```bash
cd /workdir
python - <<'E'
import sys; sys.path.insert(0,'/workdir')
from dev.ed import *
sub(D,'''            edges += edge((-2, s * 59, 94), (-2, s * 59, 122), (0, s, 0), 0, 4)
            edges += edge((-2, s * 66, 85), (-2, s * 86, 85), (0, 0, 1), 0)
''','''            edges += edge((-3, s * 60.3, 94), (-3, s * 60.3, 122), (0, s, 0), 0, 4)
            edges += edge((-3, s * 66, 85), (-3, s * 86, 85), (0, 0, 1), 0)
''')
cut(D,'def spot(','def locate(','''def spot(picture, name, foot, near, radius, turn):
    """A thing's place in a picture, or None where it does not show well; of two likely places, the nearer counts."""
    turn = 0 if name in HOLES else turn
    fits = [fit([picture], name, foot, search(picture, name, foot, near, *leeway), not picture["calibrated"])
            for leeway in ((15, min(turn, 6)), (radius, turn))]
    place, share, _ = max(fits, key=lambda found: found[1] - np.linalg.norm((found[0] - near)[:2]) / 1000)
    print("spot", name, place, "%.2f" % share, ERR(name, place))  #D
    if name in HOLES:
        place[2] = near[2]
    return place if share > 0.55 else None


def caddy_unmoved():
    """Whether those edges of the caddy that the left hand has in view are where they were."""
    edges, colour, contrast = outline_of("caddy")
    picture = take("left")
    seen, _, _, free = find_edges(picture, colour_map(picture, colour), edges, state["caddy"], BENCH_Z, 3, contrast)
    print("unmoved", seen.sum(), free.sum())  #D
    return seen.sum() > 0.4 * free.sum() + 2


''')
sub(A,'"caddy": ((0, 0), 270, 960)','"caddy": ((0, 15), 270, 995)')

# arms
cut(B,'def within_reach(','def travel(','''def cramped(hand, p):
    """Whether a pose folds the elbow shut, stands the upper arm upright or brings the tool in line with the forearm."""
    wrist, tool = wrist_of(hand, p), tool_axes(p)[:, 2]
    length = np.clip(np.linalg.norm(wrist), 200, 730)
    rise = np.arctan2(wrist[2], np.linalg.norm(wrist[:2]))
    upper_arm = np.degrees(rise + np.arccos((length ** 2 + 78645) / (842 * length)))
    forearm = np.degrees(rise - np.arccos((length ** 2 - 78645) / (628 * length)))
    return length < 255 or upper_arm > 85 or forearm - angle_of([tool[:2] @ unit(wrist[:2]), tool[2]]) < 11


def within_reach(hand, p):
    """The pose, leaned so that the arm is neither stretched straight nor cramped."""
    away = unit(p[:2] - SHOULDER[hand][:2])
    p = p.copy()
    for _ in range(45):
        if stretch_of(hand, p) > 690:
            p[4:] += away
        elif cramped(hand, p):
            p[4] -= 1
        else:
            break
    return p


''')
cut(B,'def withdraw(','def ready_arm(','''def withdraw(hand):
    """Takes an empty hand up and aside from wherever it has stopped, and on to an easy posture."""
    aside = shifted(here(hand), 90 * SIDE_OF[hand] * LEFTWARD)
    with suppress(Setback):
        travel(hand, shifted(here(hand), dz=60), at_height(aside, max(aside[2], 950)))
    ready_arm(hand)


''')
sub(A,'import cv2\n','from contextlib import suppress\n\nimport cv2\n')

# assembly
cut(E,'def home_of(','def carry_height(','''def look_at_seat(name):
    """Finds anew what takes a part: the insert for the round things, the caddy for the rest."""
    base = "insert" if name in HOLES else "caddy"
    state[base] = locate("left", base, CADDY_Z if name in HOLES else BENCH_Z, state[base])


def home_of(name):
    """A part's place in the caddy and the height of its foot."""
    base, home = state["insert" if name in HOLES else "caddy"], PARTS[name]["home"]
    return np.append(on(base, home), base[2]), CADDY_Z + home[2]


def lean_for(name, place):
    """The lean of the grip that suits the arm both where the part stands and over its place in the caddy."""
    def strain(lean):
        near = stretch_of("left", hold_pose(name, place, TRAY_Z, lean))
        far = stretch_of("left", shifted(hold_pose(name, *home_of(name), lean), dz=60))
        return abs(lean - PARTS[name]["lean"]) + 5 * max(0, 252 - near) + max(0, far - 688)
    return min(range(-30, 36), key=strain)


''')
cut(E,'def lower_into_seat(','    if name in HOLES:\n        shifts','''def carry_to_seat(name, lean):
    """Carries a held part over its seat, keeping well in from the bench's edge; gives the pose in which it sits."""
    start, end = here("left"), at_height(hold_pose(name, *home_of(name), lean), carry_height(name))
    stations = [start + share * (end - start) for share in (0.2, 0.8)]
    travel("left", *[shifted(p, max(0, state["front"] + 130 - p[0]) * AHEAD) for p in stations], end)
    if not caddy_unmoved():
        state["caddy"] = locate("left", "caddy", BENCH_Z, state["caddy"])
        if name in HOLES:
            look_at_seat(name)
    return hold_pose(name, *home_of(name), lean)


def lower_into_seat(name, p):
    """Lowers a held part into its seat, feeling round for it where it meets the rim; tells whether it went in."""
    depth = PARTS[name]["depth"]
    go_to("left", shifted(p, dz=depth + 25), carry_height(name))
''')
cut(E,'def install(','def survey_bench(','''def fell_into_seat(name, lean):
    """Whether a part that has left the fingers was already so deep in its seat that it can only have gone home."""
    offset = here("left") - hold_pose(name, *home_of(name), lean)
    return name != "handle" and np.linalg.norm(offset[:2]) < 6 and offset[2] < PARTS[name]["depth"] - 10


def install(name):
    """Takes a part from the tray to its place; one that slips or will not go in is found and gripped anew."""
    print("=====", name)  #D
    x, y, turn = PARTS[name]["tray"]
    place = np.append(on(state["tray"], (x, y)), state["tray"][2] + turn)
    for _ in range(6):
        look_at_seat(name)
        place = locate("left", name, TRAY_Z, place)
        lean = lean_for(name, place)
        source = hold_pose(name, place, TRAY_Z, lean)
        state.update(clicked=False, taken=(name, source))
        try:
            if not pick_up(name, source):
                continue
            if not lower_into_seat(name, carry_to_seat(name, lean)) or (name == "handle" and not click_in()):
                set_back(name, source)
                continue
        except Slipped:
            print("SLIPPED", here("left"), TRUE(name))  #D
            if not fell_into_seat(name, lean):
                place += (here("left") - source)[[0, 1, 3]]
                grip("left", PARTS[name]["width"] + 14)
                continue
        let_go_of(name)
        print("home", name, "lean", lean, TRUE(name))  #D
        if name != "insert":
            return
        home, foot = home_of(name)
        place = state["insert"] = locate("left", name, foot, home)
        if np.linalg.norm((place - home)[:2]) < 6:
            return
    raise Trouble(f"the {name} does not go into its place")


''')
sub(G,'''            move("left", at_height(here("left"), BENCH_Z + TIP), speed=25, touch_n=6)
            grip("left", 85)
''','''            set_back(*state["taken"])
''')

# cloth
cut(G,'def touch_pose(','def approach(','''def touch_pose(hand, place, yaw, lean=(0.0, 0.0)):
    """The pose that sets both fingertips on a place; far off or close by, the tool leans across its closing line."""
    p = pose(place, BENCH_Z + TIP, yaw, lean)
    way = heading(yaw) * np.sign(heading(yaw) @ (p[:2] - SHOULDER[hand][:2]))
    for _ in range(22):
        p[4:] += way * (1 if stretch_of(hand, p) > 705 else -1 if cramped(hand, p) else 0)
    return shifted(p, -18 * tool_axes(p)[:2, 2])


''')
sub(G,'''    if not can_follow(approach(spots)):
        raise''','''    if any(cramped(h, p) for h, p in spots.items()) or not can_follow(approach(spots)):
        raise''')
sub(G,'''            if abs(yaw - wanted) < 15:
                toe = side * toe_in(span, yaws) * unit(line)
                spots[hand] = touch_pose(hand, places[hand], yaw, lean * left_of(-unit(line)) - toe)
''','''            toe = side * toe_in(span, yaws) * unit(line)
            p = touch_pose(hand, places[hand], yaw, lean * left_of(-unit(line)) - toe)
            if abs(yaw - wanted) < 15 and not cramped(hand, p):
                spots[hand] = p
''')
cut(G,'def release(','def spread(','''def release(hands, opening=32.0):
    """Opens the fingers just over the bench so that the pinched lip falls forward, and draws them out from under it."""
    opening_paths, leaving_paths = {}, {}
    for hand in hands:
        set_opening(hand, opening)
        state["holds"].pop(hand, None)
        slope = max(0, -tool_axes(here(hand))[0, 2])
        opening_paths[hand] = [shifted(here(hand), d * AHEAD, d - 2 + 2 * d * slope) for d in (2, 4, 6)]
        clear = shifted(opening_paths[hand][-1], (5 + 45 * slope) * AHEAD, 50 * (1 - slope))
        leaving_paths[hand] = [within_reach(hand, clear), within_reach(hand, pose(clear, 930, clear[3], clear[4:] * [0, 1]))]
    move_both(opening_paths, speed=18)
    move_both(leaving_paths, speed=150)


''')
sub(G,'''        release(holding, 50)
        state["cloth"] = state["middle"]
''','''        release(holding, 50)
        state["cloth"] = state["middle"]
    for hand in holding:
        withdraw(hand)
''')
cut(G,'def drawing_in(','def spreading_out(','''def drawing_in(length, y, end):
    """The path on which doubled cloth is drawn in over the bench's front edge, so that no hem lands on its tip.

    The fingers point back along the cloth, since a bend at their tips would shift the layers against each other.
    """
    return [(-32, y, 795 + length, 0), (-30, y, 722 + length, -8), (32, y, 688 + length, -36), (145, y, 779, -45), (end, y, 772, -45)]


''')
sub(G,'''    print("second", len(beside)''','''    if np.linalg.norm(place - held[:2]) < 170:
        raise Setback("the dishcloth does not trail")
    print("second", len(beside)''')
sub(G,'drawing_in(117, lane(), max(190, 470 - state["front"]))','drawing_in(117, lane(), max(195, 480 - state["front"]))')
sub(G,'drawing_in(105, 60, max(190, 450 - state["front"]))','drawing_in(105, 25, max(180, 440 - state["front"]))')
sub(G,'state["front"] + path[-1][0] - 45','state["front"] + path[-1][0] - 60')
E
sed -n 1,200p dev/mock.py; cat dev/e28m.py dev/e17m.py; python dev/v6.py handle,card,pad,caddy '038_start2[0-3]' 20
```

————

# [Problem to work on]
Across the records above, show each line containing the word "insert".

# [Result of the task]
import sys; sys.path.insert(0,'/workdir')
    """Finds anew what takes a part: the insert for the round things, the caddy for the rest."""
    base = "insert" if name in HOLES else "caddy"
    base, home = state["insert" if name in HOLES else "caddy"], PARTS[name]["home"]
        if name != "insert":
        place = state["insert"] = locate("left", name, foot, home)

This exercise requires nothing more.